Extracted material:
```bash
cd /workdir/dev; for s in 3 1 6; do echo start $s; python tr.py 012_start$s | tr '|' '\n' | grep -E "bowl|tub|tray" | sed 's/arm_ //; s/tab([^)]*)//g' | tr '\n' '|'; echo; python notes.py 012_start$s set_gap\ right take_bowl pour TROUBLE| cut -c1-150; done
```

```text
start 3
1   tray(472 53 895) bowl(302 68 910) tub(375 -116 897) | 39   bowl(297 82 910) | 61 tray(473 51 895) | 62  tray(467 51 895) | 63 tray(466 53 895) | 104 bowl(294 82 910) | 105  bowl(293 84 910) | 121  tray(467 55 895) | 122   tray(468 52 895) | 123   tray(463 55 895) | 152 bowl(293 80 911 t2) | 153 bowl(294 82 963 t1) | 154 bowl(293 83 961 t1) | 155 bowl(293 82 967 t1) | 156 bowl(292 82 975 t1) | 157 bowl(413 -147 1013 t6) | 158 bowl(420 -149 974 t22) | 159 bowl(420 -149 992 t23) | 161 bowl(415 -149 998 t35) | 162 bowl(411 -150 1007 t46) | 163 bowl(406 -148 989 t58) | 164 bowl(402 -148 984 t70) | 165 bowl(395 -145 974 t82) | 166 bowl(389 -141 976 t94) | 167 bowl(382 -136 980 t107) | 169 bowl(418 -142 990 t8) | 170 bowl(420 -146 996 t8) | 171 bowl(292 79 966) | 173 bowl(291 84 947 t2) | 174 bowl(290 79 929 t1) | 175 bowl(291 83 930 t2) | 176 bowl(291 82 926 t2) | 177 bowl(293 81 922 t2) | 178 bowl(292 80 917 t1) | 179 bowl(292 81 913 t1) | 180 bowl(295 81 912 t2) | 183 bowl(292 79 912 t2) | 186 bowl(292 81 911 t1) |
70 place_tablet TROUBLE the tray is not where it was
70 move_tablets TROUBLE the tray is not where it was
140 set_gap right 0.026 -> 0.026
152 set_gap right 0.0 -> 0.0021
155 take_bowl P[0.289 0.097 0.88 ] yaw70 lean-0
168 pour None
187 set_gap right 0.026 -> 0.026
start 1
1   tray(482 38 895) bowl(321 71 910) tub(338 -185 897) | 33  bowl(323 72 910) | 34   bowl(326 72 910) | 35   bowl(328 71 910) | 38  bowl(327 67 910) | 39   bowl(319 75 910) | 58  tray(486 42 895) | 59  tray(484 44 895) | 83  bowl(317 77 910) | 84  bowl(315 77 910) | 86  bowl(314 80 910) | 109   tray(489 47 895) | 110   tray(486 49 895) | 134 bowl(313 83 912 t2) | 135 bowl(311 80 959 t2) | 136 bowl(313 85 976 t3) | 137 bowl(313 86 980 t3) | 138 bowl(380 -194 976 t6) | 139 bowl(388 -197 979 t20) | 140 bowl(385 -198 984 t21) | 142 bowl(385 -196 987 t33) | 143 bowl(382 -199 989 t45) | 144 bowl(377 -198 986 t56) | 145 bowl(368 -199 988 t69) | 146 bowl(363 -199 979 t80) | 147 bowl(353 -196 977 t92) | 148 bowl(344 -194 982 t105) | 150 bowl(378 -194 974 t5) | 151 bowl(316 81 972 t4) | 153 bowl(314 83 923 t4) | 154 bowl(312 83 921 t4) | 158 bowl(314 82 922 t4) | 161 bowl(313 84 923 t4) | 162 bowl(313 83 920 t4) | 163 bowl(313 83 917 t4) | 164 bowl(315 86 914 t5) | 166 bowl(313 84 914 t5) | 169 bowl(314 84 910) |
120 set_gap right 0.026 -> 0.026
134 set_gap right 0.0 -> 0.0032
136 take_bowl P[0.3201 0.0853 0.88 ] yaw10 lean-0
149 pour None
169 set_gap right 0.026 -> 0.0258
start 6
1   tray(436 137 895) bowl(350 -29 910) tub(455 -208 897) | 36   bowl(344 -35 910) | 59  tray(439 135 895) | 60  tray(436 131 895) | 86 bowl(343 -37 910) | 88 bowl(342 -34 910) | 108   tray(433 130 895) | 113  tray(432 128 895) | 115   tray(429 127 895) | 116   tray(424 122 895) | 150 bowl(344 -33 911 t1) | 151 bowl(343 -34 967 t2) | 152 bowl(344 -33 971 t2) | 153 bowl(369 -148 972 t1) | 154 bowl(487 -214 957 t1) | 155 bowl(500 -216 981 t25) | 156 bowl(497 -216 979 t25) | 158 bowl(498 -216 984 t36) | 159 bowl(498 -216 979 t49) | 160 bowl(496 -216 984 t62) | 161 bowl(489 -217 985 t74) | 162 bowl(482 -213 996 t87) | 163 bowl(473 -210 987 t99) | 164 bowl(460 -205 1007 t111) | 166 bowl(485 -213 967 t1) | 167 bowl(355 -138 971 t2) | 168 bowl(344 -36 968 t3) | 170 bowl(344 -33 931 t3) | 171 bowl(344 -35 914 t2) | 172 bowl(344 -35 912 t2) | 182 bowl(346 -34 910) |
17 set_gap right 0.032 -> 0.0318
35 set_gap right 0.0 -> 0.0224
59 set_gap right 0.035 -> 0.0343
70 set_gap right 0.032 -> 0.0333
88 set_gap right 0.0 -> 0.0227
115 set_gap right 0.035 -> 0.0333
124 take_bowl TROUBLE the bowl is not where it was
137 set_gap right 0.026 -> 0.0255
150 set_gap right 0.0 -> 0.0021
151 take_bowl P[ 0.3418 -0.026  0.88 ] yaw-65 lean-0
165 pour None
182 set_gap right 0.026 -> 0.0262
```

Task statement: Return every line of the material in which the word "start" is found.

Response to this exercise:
cd /workdir/dev; for s in 3 1 6; do echo start $s; python tr.py 012_start$s | tr '|' '\n' | grep -E "bowl|tub|tray" | sed 's/arm_ //; s/tab([^)]*)//g' | tr '\n' '|'; echo; python notes.py 012_start$s set_gap\ right take_bowl pour TROUBLE| cut -c1-150; done
start 3
start 1
start 6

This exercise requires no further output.